Authors: David Morrell
My treatment was a combination of visits to a psychiatrist and a drug called Xanax. Part of a class of drugs known as benzodiazepines, Xanax (a cousin of Valium) works by affecting the ability of neurotransmitters to relay stress messages. Put simply, the drug stops the brain from sending out panic signals. It’s an effective drug. It works. The trouble is, its side effects include foggy thinking and short term-memory loss. These inadvertent results aren’t good for anybody, but for a writer they’re disastrous. One reason I wrote little for two years after Matt’s death is that I’d get to the middle of a sentence and not be able to remember how it began or how it was supposed to end. So the task became to use as little Xanax as possible while struggling to come to terms with Matthew’s death and get the broken part of me to heal. The trouble is, Xanax is addictive. I later discovered that only about a third of the people who take it for a considerable period of time ever manage to stop. There’s a phenomenon called “rebound.” If you take enough of it, your body gets so used to it that when you reduce it with intentions of stopping altogether, you reach a point where your body says “Wait a minute, what’s going on, I need that stuff,
where is it?
” In other words, you’re addicted; and when you try to stop you experience withdrawal, a stress that weakens the already weakened stress valve you’ve been trying to repair. The consequence is a panic attack caused not by the original trauma but by reducing the treatment for the trauma. What a mess. I started with four milligrams of Xanax a day. I reduced it to three and a half. Waited. Reduced it to three. Waited. Two and a half. Two. One and a half. One. And bang, I had clusters of panic attacks that forced me back to taking four milligrams of Xanax a day. I went through the process six times before I finally overcame the effects of withdrawal.

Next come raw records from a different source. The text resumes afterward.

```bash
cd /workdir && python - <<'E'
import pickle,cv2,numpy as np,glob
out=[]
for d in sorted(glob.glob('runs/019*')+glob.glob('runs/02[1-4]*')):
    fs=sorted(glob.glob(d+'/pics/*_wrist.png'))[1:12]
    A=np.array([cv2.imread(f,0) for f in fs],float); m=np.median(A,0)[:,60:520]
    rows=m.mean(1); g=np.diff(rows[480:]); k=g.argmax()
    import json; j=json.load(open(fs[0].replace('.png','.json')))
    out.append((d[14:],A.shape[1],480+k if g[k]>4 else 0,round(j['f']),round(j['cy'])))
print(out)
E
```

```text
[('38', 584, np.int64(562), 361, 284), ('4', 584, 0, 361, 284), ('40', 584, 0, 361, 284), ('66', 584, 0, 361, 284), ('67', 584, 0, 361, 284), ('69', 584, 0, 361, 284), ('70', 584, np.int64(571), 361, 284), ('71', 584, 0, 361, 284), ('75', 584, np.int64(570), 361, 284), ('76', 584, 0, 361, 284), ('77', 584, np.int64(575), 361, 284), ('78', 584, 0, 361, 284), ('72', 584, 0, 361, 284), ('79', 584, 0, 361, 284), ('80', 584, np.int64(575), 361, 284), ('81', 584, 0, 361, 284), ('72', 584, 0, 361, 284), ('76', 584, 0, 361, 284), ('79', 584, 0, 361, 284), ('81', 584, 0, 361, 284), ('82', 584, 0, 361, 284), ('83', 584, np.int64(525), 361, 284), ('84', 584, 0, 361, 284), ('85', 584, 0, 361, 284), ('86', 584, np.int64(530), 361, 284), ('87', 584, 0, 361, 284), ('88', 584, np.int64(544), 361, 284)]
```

Don’t misunderstand. If someone close to you has died and you’re suddenly overwhelmed by panic attacks (the two frequently go together), there’s nothing wrong with taking Xanax if a psychiatrist prescribes it. I’ll say it again: a psychiatrist, preferably one with experience in grief counseling. Anxiety/panic disorder is an emotional illness with physical/psychological causes. A family doctor can temporarily treat the physical part by prescribing what amounts to a tranquilizer. But if the psychological causes aren’t also addressed, the source of the problem will never be solved, and the risk of getting hooked on medication is high. Indeed, not everyone who needs counseling requires drug therapy. In that regard, psychotherapists (they’re not physicians) can be as helpful as psychiatrists, and if they conclude that a drug like Xanax would be helpful, they can get a psychiatrist to prescribe it.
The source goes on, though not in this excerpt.